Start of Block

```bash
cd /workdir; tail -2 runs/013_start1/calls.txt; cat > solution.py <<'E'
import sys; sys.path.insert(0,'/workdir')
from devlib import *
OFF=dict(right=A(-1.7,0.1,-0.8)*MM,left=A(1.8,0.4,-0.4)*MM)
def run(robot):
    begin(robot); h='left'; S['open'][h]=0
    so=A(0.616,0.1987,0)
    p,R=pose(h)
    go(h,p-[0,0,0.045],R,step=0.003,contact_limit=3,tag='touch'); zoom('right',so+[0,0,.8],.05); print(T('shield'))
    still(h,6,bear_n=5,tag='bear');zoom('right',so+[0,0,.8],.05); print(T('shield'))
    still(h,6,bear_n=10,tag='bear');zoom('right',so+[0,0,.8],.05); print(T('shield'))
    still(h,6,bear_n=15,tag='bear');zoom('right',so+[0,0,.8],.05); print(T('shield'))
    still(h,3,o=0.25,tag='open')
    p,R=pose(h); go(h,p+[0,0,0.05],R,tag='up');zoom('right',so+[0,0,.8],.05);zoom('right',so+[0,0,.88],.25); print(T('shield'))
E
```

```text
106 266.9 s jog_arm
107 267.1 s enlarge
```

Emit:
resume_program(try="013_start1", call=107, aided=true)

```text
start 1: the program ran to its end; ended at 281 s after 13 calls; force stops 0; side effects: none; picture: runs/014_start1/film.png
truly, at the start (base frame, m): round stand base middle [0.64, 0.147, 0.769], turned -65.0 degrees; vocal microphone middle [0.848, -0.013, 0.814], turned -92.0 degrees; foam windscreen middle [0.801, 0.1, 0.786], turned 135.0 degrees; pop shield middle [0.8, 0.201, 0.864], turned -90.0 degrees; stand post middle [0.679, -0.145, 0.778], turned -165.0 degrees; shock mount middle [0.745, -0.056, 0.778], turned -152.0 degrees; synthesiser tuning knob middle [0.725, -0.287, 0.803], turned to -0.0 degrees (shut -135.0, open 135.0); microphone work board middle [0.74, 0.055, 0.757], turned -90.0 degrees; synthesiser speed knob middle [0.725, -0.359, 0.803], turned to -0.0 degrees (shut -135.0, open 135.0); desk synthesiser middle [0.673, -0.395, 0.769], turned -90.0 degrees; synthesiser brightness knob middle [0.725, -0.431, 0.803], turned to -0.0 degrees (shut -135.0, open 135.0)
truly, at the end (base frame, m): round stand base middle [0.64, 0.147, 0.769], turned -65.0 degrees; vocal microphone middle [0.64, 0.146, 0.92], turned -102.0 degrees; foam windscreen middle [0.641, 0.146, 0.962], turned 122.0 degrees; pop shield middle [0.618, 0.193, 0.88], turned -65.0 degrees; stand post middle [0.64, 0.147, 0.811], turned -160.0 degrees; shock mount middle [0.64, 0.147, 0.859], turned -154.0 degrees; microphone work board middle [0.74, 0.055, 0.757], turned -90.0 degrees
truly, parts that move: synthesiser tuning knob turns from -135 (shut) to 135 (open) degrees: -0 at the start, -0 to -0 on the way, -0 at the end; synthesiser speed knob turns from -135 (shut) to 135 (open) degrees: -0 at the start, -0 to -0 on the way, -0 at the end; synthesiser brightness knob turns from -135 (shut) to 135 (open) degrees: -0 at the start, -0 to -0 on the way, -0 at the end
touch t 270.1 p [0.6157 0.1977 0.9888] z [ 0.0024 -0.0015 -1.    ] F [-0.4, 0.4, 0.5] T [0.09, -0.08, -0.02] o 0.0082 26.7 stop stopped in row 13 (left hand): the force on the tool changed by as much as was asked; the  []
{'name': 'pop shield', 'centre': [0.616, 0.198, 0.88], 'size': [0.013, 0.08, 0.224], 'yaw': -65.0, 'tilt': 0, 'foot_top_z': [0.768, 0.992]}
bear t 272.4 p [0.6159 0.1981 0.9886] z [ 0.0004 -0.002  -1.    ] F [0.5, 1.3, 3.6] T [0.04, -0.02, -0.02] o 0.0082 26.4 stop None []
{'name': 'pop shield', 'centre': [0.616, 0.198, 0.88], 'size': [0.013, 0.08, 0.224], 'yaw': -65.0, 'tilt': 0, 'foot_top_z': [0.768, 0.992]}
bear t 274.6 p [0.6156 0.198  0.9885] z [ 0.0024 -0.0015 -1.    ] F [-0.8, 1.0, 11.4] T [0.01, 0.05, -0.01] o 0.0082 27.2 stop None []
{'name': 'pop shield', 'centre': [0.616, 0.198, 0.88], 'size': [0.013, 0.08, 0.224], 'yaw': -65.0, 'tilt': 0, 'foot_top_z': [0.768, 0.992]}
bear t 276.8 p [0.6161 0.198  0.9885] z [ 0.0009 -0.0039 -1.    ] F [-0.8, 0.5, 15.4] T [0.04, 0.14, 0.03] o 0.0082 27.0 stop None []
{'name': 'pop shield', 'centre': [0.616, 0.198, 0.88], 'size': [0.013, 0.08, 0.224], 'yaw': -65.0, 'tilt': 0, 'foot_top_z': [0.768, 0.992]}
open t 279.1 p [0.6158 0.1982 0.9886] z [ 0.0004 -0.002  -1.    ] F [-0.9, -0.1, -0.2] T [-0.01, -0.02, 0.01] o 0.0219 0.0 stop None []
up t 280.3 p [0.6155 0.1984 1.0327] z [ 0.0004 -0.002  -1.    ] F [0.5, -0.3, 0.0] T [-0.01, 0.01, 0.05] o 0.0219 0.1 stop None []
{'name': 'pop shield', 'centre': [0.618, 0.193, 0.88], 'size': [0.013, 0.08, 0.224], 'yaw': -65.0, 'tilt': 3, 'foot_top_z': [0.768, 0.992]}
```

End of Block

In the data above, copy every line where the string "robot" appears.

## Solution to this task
def run(robot):
    begin(robot); h='left'; S['open'][h]=0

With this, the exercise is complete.